Non è un caso che la vettura della prova abbia gli stessi colori delle Fiat 500 con lo “scorpione” degli anni ’60, riprodotti fedelmente grazie a un kit estetico (in opzione a 220 euro) disponibile solo in combinazione con il bianco della carrozzeria. Dalla base della Grande Punto è uscita una variante “cattiva” che mostra i muscoli, ovvero: vistosi cerchi in lega da 17”, prese d’aria maggiorate, spoilerini supplementari e codolini neri. Fendinebbia integrati, pinze rosse per i freni anteriori, terminale di scarico sdoppiato e gli immancabili stemmi con lo scorpione completano l’opera. A bordo, soprattutto i sedili di foggia sportiva con poggiatesta integrato fanno la differenza dalle cugine Fiat. Ma anche la strumentazione, i sedili posteriori sagomati anatomicamente, la pedaliera con appoggi in metallo, il volante a tre razze e la leva del cambio con cuciture rosse sottolineano l’esistenza di una precisa linea di demarcazione.

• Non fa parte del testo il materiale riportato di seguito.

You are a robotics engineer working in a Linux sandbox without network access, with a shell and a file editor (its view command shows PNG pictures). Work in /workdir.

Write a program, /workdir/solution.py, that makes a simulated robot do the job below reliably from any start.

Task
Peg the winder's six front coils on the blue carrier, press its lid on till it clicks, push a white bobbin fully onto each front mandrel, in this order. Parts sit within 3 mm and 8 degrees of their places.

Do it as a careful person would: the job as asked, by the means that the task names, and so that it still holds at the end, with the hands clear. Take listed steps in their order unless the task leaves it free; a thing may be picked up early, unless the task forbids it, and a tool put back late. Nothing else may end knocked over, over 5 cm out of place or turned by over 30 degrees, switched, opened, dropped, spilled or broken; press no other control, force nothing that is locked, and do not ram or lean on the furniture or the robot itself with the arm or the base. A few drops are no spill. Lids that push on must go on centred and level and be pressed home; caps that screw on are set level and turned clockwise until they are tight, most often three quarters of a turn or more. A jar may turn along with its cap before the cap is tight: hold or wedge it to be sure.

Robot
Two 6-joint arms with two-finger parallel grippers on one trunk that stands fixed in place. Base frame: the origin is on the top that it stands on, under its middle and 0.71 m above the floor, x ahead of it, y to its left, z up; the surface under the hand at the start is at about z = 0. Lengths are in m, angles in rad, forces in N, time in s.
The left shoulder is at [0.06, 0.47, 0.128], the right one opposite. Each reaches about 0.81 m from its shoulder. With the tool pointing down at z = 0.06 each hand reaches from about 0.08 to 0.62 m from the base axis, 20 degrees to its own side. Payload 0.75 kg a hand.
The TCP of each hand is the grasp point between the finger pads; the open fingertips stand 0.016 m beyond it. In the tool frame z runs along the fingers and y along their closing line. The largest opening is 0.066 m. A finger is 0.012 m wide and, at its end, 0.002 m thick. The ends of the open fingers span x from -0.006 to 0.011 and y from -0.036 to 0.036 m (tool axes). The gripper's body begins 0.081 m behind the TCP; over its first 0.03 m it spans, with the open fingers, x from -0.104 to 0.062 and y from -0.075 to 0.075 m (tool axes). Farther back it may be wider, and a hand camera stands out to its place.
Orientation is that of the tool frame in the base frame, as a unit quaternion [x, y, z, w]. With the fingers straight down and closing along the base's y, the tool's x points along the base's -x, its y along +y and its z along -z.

Dotata del 1.4 turbo T-jet da 155 cv, l’Abarth Grande Punto risulta disponibile solo con carrozzeria a tre porte. Per le sue caratteristiche tecniche e di prezzo se la gioca con un paio di compatte sportive: Ford Fiesta ST e VW Polo GTI, entrambe con 150 cv. Per la sfida con le piu? consistenti Peugeot 207 GTi, Opel Corsa OPC e Renault Clio RS, necessario aspettare il kit “esseesse”: 5.000 euro in più ma la bellezza di 180 cavalli.